O que mudou no chat do Roblox
As alterações começaram a valer no início do mês e envolvem verificação de idade com reconhecimento facial. A partir disso, o uso do chat por voz passou a obedecer limites etários mais rígidos:
- Crianças mais novas só podem conversar com usuários da mesma faixa etária;
- Jogadores abaixo de 9 anos ficam restritos a interações com menores de 13;
- Apenas usuários a partir de 16 anos podem falar com pessoas entre 13 e 20 anos.
A medida impede que crianças conversem livremente com adultos, algo que vinha sendo apontado como um risco recorrente dentro do jogo.
Um jogo infantil sob escrutínio internacional
Criado antes da pandemia, o Roblox explodiu em popularidade nos últimos anos. Segundo dados da própria empresa, a plataforma chegou a 151 milhões de usuários em 2024, atraídos pela proposta de um universo virtual no qual os próprios jogadores criam jogos e experiências.
No entanto, essa liberdade também abriu espaço para conteúdos impróprios. Reportagens internacionais já expuseram desde simulações de violência extrema até ambientes com conotação sexual. Autoridades e veículos como BBC e El País relataram casos envolvendo assédio, pornografia e situações traumáticas vividas por crianças dentro do jogo.
Casos extremos e pressão por mudanças
Um dos episódios mais graves veio à tona nos Estados Unidos, quando a família de um adolescente autista entrou na Justiça após o jovem cometer suicídio.
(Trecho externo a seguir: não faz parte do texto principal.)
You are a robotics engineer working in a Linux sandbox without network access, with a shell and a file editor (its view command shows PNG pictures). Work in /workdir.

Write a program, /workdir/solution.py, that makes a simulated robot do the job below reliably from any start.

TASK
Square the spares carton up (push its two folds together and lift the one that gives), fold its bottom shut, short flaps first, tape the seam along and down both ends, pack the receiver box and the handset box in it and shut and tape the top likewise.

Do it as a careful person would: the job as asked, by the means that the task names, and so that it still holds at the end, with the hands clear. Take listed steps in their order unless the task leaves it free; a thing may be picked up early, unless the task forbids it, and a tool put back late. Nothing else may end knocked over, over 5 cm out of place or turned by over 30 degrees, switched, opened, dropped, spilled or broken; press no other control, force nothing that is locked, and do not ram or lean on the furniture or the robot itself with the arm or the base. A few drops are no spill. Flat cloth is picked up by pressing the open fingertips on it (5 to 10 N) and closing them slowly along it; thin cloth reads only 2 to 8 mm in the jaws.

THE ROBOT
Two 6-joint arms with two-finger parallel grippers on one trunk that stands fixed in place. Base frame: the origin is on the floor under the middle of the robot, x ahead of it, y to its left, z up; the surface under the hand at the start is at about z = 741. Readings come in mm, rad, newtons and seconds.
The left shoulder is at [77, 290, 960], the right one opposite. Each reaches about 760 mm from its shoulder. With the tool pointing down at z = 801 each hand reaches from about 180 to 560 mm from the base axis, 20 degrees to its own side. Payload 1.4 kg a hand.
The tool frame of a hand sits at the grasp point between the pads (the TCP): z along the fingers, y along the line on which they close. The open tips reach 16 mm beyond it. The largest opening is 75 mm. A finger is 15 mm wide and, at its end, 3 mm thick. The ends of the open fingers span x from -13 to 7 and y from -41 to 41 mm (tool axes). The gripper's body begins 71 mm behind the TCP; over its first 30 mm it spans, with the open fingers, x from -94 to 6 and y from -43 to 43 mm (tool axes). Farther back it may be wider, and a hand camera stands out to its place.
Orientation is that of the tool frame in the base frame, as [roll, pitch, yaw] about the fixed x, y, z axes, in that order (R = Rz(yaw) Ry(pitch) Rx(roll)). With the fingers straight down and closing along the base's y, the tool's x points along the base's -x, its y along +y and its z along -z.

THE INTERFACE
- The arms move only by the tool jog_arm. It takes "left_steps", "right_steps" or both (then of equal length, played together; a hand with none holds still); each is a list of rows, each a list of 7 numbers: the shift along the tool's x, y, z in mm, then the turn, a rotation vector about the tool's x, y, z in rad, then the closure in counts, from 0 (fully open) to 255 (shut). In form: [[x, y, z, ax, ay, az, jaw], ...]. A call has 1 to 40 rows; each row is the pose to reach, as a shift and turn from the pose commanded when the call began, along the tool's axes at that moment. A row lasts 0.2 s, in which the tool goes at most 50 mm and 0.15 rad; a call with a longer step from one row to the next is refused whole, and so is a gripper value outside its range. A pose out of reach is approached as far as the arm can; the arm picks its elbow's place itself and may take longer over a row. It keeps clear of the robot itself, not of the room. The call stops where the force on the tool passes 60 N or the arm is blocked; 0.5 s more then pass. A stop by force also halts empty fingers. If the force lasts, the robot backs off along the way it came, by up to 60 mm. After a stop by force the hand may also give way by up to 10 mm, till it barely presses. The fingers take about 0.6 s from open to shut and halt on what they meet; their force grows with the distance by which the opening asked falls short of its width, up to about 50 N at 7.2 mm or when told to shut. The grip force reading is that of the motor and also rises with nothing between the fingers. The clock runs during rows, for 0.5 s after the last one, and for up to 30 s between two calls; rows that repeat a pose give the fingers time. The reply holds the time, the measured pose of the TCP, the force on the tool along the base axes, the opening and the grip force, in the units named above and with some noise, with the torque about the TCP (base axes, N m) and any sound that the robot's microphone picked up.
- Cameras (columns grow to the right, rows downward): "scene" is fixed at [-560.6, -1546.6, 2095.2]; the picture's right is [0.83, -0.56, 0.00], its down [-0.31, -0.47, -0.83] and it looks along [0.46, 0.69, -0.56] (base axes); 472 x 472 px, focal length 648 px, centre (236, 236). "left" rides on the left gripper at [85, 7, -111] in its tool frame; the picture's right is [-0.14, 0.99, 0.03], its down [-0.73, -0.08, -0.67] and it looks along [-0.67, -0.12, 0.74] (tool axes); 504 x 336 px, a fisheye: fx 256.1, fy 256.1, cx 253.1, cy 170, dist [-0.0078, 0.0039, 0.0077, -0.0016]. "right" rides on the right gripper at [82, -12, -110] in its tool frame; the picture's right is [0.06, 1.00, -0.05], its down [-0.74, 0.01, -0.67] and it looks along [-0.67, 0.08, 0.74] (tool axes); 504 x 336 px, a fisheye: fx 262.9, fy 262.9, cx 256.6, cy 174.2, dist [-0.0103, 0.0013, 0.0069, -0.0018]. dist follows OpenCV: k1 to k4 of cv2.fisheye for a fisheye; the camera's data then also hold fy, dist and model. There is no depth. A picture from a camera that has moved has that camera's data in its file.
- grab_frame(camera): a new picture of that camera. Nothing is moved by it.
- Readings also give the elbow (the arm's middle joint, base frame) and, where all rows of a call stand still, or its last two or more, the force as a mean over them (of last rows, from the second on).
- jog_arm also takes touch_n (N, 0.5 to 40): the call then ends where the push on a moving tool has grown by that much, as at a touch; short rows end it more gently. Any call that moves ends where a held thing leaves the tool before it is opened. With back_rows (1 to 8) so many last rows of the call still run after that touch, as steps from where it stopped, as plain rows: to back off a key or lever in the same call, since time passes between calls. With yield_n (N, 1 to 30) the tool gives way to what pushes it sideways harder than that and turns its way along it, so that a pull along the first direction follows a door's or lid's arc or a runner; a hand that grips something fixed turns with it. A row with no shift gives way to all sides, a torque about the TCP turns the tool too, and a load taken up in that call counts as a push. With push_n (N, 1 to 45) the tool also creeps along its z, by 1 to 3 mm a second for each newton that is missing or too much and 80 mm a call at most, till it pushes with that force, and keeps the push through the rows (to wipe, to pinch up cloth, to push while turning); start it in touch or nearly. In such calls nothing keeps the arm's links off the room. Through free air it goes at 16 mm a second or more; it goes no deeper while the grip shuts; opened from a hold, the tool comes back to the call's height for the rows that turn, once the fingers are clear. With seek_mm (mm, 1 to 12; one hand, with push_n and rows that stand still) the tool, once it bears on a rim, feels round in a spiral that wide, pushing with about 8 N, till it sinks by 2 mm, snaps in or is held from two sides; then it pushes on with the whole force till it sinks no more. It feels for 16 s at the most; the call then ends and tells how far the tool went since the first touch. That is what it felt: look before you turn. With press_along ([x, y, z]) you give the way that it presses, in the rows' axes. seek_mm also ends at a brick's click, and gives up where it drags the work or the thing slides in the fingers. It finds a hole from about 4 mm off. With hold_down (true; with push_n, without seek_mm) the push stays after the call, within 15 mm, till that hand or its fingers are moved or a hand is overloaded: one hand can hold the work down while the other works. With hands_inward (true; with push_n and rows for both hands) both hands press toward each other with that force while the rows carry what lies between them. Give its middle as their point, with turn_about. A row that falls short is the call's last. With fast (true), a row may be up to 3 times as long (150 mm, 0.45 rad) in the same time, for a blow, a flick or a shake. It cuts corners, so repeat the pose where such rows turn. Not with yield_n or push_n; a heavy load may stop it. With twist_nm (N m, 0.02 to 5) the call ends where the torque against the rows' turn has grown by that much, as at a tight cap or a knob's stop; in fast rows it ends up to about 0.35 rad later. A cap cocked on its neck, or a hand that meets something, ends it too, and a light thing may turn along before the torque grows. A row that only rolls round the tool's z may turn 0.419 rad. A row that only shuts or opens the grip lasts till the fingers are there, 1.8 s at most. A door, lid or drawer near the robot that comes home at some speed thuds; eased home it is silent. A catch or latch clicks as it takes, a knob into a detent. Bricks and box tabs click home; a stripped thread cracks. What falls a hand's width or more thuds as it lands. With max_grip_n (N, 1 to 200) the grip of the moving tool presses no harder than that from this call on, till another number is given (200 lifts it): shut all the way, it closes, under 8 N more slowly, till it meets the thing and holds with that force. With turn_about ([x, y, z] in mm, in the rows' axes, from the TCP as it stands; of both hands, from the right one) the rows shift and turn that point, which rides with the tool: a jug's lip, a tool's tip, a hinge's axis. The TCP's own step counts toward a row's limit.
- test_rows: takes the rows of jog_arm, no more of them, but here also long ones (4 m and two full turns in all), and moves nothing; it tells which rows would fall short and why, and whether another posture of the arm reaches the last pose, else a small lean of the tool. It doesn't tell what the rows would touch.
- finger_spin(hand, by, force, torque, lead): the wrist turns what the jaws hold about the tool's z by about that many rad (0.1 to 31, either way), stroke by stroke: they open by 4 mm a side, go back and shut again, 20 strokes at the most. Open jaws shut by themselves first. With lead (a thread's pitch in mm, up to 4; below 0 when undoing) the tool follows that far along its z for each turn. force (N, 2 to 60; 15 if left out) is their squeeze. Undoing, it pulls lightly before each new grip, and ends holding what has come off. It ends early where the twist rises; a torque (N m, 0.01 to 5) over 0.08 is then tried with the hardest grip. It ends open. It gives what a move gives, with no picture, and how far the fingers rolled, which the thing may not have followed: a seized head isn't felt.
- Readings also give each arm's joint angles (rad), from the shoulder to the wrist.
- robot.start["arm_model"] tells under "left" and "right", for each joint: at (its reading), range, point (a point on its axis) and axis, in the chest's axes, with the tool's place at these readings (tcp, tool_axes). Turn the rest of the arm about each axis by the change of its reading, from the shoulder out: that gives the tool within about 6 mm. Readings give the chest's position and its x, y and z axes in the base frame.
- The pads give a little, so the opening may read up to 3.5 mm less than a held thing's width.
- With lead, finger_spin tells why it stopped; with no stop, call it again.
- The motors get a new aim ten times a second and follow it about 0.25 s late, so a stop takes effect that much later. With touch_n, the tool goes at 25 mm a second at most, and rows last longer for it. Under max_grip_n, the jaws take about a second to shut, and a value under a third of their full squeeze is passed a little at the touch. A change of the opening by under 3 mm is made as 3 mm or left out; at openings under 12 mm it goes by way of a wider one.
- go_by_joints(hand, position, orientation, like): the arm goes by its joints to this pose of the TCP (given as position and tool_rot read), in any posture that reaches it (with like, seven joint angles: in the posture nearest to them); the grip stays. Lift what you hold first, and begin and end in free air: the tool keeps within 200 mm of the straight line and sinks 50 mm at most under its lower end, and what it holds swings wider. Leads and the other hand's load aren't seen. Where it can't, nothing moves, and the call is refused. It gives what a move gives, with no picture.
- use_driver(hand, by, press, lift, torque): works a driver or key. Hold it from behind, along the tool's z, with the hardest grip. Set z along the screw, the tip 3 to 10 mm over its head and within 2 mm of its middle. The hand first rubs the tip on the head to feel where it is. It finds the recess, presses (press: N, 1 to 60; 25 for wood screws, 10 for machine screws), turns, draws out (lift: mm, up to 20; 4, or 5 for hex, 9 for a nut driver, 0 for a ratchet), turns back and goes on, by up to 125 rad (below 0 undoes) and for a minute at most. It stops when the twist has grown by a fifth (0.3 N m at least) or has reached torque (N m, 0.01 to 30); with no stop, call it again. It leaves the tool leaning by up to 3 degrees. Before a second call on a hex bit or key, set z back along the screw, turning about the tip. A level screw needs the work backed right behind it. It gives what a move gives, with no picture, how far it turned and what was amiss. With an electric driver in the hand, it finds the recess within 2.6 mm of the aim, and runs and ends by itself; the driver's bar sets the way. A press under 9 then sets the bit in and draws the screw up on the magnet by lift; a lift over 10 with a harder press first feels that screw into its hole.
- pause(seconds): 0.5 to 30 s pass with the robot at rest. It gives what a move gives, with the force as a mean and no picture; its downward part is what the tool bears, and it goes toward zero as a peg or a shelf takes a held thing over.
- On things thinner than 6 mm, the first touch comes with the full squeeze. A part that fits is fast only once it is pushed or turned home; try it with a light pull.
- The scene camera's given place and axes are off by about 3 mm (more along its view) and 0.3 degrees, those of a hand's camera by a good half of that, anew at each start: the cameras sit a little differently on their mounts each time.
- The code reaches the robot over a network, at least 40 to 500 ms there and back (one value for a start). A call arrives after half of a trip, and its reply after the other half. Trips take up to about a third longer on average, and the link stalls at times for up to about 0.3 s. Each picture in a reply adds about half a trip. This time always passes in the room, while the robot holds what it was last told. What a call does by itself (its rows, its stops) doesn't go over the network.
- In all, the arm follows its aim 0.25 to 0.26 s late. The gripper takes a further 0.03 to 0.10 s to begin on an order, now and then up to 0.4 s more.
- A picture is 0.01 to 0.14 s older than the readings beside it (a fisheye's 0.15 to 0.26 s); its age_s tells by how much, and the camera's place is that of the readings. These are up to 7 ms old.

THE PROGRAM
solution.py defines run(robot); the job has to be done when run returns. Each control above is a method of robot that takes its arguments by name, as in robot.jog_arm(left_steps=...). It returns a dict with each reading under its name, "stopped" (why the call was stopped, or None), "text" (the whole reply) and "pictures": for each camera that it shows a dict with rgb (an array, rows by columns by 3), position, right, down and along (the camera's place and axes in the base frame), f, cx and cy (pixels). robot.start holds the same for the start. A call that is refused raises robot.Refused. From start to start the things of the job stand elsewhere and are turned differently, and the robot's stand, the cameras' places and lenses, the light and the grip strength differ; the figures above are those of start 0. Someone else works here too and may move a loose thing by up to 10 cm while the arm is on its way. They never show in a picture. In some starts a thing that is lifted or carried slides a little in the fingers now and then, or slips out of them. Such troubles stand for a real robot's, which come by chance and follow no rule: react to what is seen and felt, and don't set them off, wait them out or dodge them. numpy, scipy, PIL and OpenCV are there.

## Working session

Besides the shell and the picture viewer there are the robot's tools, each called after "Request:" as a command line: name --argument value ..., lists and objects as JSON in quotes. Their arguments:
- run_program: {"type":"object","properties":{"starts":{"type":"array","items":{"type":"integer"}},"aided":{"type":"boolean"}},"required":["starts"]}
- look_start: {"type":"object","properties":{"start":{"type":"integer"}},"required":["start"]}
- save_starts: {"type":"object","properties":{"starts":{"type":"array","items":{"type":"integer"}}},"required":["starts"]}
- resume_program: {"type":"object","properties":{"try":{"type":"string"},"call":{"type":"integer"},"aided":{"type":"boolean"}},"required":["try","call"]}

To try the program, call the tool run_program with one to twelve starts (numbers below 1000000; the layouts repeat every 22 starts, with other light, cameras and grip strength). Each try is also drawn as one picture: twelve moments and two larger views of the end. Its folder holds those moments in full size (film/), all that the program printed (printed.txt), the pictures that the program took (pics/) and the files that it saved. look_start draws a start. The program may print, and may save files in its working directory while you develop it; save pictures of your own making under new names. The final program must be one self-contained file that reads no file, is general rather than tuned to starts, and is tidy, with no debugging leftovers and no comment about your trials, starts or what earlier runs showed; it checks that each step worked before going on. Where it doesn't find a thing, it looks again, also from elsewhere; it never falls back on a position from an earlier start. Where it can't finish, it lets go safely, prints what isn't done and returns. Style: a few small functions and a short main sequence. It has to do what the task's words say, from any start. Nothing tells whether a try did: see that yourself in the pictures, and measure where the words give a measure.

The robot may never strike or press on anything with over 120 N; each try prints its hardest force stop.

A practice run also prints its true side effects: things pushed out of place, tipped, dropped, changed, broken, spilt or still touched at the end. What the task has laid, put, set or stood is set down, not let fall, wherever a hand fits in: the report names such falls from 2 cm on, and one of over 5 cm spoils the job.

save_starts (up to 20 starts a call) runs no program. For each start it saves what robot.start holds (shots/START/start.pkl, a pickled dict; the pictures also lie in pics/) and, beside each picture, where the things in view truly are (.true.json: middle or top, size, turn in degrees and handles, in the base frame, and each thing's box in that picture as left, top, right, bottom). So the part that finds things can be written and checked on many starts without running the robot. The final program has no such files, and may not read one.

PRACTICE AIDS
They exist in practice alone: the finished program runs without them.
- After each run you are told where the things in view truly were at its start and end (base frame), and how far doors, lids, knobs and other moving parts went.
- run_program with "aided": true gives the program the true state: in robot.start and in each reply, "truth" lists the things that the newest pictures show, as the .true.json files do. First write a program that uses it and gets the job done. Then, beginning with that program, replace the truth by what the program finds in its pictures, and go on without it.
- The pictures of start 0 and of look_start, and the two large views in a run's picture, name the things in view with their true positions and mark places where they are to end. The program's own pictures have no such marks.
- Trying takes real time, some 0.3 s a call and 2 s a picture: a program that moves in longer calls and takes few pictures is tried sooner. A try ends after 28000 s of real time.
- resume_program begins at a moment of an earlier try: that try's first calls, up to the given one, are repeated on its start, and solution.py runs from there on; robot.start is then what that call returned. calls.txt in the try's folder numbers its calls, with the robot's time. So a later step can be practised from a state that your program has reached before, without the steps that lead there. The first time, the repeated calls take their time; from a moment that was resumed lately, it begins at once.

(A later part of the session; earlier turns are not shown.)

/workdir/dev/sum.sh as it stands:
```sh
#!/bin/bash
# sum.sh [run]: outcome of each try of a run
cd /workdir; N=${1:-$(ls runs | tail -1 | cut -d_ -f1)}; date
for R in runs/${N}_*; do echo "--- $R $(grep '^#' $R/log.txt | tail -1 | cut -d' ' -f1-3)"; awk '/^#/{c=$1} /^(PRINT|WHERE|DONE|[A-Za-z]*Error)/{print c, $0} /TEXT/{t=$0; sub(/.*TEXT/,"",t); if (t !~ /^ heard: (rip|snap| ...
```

Segundo a investigação, ele teria sido manipulado por um adulto que se passava por criança, inicialmente dentro do Roblox, e depois em aplicativos externos de mensagens. O caso reacendeu o debate sobre responsabilidade das plataformas digitais.
Após episódios como esse, o Roblox afirmou publicamente estar reforçando políticas de proteção infantil e colaborando com autoridades. Outras plataformas citadas em investigações semelhantes, como o Discord, também reforçaram regras e sistemas de monitoramento.